Spreadsheet Accuracy & EUC Risk Insights

What I learned from Walmart’s CIO about EUC Risk Management

Earlier this year, Peter High wrote on Forbes.com about an interview he had with Clay Johnson who currently is the CIO of Walmart.  Although the topics of discussion weren’t specific to end-user computing risk management, I found Clay’s lessons learned from his early experience at FedEx to be very applicable to my work focused on Model risk and EUC risk management.

 Walmart CIO Blog post

What I learned from Walmart’s CIO about EUC Risk Management . . .

Clay explained that the first of his lessons learned in that entry level IT role was that you need to “understand the business better than the business itself”. 

In other words, you need to understand the work process before you can utilize technology to improve it.

 In that first project he didn’t have that knowledge and, in his words, “the project failed miserably”. “Nobody took the time to learn the business” and “we made assumptions” that in the end proved to be “not even close”. When working towards reducing end user computing risk, one will be affecting a work process that has evolved to be exactly what the business needs/wants. If you don’t understand that process, and your controls or other governance initiatives degrade rather than improve that process, your initiative will probably fail as well.

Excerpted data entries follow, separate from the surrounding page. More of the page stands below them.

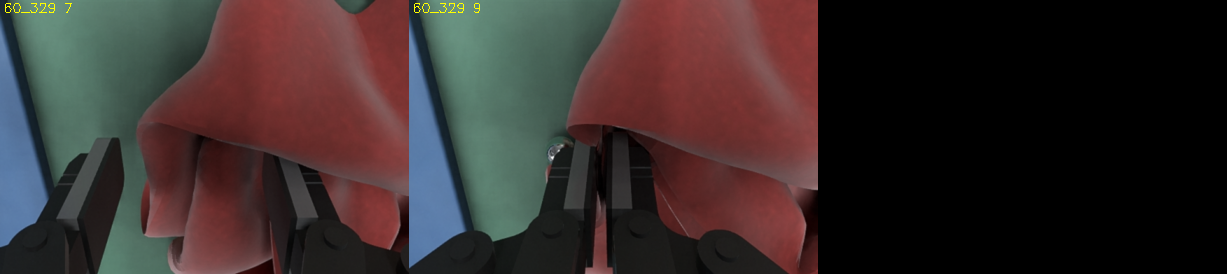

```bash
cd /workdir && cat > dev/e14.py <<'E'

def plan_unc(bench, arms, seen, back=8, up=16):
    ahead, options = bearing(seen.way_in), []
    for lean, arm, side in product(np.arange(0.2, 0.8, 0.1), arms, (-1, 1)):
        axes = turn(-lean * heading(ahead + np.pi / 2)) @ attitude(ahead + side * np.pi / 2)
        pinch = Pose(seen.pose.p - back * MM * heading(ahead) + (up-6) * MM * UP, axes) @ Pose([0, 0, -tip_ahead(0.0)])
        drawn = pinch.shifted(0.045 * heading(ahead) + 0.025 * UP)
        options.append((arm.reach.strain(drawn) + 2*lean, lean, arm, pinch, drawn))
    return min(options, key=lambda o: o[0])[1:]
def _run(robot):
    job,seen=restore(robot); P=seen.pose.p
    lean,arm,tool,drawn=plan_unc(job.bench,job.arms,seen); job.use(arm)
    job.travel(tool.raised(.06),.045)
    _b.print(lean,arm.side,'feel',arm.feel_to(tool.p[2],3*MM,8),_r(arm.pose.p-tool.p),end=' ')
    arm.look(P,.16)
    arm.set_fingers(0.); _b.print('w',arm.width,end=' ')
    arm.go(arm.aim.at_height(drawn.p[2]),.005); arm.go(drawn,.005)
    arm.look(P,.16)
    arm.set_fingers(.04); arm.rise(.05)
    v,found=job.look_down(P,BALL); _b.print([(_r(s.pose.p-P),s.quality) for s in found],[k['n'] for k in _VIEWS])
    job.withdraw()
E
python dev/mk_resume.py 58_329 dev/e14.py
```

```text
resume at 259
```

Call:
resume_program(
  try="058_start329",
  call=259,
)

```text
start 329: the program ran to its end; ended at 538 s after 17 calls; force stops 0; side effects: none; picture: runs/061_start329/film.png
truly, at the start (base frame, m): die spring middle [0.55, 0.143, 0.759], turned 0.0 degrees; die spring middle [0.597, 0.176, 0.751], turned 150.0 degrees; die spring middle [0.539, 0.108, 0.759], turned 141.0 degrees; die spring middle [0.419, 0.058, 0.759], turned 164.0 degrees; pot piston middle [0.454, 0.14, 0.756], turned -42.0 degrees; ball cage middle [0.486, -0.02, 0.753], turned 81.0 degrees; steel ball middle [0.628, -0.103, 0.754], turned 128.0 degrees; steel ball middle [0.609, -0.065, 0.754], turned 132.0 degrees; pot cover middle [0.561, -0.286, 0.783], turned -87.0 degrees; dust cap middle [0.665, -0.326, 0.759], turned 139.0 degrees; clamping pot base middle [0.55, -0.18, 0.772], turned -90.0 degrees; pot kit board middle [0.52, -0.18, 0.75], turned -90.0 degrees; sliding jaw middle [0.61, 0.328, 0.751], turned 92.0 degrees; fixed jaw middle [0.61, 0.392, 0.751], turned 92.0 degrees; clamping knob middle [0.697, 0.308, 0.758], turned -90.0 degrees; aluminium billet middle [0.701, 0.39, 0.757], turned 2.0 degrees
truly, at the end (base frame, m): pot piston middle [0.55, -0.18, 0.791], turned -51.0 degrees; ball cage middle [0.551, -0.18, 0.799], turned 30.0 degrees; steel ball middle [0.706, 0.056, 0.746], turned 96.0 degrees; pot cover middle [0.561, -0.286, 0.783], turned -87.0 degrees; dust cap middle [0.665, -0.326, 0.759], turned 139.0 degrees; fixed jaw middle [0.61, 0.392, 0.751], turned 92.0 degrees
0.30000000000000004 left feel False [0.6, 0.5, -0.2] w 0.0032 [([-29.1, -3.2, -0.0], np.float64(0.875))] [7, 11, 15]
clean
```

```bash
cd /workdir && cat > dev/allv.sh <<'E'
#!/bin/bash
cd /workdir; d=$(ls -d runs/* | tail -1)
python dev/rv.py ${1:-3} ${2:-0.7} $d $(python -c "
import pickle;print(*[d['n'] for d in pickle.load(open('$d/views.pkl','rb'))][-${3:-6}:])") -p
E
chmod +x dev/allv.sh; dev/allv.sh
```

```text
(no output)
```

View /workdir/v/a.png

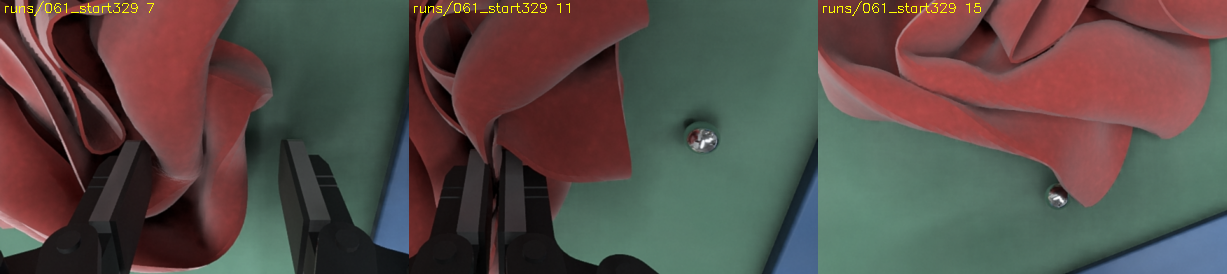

His second takeaway was to “learn from your failures”. In my career, that means try not to make the same mistake twice.

Although this experience is somewhat generic, I believe it is very relevant to EUC risk management as I continually see companies repeat the same mistakes over and over. We see this not only between companies, but within the same company itself. In regards to reducing the inherent risks of models and other end-user controlled applications, these repeated mistakes usually take the following forms;

  • The needs of those in the first line of business (who ultimately own the risk) are ignored in the second line’s independent pursuit of policy/compliance or standards enforcement.
  • Risk management procedures add little if any value to the person who actually has to do the work. There is almost nothing in it for those in the business.
  • Given that most companies have millions if not tens of millions of end-user controlled files, technology has a key role in helping facilitate enforcement. However, most companies develop their policy/standards with no regard as to how technology can help operationalize those controls. The end result is a policy that’s not practical and usually doesn’t become operational.
  • Having a somewhat sanctimonious belief that people in the line of business should comply with a policy just because the policy says one should. In reality, it is end-user controlled (or developed) for a reason. If your risk management objective conflicts with the core business purpose, then keeping the business functioning efficiently will usually win and the policy will fade in importance.

On one hand, these lessons learned represent simple, common sense. Nonetheless they are often forgotten when it comes to establishing more effective controls in order to reduce model and end-user computing risk. My two adaptations of Clay’s lessons to the risk world can be summarized as follows;

  1. Understand how your governance and risk management framework impacts the day to day life of the people in the business. Find ways to minimize their compliance burden. Ideally, find ways that add value and help their productivity. No one wants to make an error so in that sense your objectives should be aligned. Strive to keep them aligned.
  2. Don’t develop your policy/standards in isolation from the automated risk management tools that can be used to help implement them. You don’t have to select a vendor, but be aware of what technology is available.  Understand how it can enable and automate the processes that are unique to your organization’s policy. Don’t try to implement controls that aren’t operationally practical.